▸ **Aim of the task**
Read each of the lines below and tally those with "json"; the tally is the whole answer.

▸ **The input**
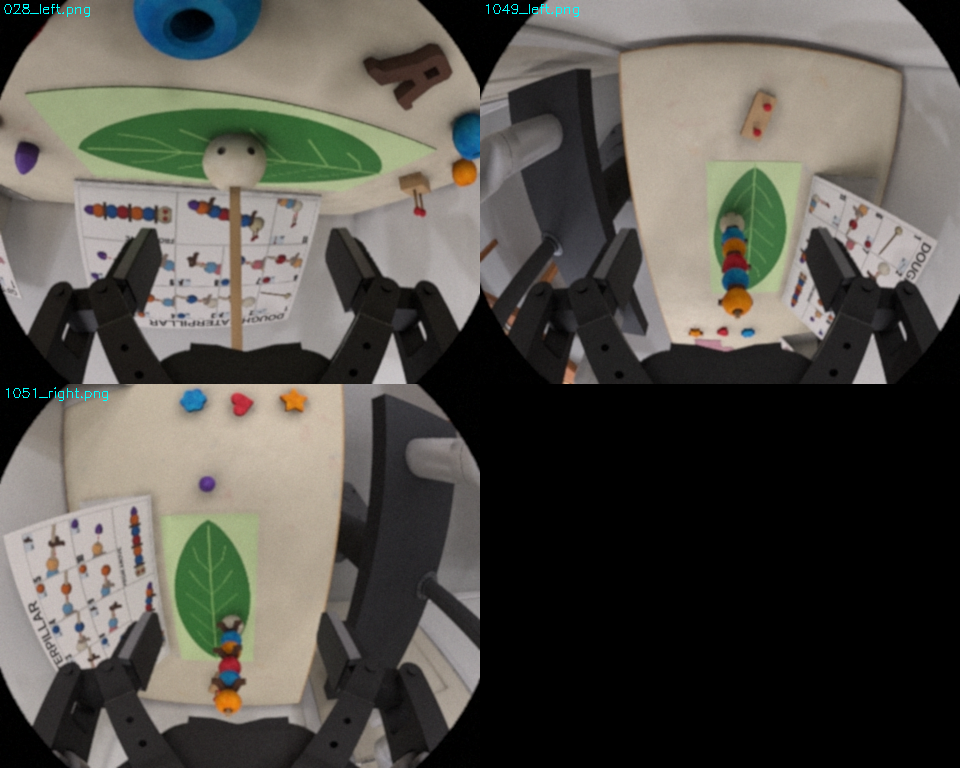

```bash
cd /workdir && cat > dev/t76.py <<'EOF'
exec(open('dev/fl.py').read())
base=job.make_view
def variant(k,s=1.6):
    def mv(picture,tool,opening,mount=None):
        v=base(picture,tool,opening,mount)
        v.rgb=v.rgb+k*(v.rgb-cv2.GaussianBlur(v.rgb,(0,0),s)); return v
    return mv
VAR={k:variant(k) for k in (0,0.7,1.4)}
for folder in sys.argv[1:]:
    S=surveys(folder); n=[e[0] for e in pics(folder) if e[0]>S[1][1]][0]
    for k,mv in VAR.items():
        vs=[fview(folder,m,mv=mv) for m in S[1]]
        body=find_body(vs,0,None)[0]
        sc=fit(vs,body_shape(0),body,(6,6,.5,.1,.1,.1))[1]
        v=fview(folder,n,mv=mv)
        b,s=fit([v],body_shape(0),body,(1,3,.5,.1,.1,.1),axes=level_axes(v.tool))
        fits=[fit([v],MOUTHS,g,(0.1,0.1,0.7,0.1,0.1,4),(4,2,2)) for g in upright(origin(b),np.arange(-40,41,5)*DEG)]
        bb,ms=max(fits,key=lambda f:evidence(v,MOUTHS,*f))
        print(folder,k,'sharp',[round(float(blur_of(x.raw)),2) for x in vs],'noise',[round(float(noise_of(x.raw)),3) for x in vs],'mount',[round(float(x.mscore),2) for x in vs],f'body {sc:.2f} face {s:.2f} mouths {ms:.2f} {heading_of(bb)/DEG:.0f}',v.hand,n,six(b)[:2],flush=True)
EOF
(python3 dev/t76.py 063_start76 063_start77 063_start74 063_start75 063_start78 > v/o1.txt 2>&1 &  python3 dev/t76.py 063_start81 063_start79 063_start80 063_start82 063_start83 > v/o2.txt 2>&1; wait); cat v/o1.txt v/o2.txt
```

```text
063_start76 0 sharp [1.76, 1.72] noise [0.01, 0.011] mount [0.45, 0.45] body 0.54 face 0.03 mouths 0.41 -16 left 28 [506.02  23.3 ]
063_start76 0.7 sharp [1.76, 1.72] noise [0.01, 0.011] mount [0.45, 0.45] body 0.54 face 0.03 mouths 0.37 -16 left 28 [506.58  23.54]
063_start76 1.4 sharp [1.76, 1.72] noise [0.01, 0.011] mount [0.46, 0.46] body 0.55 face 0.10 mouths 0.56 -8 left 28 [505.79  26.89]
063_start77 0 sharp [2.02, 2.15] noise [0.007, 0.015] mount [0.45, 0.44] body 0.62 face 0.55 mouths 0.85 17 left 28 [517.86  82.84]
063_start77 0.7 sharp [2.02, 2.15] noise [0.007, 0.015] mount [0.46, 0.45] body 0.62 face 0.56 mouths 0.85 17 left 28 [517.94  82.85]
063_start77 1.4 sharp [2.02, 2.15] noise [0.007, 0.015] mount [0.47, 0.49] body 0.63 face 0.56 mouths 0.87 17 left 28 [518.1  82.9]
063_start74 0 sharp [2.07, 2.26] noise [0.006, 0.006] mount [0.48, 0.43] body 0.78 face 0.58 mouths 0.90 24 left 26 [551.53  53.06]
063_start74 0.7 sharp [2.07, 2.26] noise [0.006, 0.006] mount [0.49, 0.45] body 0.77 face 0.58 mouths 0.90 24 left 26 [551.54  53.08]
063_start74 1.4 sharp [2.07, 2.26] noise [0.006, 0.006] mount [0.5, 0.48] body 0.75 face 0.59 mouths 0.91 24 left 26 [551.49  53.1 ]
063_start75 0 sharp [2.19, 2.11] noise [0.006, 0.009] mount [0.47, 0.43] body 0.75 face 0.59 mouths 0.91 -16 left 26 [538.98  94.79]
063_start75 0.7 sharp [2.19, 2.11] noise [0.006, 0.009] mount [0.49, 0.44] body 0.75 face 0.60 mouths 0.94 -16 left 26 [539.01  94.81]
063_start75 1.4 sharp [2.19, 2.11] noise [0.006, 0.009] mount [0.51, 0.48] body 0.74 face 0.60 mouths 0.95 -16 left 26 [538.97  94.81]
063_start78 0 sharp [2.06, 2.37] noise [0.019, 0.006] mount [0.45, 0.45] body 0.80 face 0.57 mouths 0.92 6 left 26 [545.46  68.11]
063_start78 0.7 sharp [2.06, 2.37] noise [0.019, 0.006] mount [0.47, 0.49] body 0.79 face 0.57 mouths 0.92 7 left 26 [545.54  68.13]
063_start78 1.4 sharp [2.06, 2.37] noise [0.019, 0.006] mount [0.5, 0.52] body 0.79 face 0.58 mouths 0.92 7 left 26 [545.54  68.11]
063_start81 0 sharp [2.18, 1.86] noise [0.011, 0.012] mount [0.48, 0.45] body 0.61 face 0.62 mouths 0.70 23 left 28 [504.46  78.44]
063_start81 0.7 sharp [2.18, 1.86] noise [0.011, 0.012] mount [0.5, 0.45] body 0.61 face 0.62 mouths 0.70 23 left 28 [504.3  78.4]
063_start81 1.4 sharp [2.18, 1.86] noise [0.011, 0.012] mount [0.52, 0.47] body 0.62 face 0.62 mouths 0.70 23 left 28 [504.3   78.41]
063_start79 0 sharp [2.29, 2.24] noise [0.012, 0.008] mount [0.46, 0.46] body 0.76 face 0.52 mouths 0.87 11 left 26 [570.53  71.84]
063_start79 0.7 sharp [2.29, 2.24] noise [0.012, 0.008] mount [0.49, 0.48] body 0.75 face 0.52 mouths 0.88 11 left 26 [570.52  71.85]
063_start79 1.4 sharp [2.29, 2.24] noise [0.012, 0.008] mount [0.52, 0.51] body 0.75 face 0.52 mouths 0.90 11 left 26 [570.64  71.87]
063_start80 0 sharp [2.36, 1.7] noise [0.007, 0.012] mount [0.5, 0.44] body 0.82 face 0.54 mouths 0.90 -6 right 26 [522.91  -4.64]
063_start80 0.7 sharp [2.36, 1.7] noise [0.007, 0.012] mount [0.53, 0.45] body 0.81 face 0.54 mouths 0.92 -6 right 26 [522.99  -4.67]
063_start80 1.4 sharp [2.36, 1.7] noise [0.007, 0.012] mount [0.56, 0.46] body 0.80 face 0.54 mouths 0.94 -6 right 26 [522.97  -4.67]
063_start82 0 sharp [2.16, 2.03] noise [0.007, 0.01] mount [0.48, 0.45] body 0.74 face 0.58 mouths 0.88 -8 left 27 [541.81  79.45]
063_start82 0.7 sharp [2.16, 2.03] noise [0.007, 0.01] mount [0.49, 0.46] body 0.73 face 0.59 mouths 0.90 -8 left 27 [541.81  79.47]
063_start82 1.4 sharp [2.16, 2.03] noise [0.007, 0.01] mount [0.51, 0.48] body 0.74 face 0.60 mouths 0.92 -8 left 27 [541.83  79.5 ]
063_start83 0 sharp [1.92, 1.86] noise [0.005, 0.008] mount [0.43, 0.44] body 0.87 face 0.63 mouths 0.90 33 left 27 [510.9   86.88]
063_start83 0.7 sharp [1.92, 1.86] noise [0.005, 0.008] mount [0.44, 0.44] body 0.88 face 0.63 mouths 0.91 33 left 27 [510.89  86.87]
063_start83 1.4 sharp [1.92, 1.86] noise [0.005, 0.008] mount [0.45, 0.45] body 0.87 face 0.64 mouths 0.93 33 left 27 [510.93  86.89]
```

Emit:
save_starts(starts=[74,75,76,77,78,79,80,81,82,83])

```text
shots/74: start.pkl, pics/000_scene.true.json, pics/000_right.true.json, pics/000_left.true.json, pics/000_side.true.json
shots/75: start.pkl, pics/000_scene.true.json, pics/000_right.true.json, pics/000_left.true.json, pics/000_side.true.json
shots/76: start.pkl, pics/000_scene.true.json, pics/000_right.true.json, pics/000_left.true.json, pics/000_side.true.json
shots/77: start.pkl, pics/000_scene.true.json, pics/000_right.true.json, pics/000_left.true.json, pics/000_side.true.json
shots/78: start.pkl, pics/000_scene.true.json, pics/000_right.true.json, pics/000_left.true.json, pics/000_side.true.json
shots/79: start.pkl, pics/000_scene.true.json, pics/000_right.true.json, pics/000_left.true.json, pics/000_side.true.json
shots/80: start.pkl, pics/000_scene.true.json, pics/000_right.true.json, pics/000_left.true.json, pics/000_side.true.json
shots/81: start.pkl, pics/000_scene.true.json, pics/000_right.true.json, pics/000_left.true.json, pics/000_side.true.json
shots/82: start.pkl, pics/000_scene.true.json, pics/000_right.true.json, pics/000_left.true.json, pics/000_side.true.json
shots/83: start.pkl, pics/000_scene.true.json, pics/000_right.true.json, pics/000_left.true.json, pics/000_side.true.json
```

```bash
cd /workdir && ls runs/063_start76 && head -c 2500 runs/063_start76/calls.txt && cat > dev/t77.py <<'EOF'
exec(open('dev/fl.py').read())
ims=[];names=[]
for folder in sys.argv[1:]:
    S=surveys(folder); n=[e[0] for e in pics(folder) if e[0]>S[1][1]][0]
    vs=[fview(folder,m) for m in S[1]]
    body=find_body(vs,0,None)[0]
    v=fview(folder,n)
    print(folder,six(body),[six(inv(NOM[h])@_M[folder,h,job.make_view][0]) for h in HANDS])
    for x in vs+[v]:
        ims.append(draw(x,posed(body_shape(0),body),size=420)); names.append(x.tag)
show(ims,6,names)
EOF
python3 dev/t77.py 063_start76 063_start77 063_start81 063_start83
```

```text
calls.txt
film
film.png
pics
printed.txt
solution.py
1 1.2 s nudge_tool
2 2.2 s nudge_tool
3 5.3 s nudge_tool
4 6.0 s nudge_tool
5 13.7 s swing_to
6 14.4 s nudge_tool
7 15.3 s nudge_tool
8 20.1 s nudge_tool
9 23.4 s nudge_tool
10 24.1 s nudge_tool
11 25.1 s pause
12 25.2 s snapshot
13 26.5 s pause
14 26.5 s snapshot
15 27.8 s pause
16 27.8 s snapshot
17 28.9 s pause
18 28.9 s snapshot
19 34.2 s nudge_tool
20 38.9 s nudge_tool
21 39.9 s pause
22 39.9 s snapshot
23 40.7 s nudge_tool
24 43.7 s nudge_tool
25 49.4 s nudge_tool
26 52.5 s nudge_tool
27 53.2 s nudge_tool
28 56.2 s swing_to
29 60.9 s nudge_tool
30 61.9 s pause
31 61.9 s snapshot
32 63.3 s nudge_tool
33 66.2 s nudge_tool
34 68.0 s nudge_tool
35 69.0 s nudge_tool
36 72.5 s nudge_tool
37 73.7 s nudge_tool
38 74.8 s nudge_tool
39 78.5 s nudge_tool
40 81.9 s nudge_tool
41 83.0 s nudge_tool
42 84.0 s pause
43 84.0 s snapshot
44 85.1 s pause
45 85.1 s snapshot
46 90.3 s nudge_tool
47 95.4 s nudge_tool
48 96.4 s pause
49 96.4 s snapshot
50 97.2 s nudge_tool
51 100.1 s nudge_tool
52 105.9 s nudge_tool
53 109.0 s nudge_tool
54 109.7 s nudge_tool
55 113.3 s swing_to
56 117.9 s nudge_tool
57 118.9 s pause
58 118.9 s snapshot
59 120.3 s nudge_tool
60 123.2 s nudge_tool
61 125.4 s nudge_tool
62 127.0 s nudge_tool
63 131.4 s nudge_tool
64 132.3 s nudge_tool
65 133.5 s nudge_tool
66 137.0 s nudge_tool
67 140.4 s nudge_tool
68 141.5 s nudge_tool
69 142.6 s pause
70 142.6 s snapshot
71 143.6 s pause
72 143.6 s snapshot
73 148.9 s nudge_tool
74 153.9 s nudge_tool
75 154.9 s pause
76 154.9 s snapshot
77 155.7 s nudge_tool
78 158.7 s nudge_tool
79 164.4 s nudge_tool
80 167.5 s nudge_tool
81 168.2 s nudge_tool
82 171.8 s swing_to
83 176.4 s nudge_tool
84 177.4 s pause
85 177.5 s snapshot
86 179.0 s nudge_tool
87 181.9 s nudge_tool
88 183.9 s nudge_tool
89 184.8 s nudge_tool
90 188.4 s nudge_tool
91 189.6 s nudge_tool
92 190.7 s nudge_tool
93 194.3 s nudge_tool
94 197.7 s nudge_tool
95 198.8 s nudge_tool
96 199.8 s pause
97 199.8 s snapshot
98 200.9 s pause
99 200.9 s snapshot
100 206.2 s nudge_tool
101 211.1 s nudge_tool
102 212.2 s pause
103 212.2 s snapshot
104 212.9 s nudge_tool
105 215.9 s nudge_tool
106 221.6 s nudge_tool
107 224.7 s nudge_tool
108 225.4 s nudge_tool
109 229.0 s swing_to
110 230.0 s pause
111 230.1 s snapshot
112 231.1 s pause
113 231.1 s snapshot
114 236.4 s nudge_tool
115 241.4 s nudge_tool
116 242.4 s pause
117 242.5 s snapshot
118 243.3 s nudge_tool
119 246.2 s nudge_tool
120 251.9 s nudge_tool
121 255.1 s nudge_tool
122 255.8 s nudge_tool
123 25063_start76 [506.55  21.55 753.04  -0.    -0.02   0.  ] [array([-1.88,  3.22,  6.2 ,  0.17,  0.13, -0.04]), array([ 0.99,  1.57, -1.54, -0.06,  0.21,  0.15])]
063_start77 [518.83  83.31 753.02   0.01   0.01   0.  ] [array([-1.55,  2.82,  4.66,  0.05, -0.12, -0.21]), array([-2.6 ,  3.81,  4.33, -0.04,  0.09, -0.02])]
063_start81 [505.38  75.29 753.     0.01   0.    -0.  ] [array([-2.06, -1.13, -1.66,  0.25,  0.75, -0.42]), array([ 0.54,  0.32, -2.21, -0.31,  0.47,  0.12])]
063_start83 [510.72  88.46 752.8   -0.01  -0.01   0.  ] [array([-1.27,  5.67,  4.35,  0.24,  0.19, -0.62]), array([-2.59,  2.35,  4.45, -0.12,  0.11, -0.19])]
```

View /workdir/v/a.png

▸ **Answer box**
10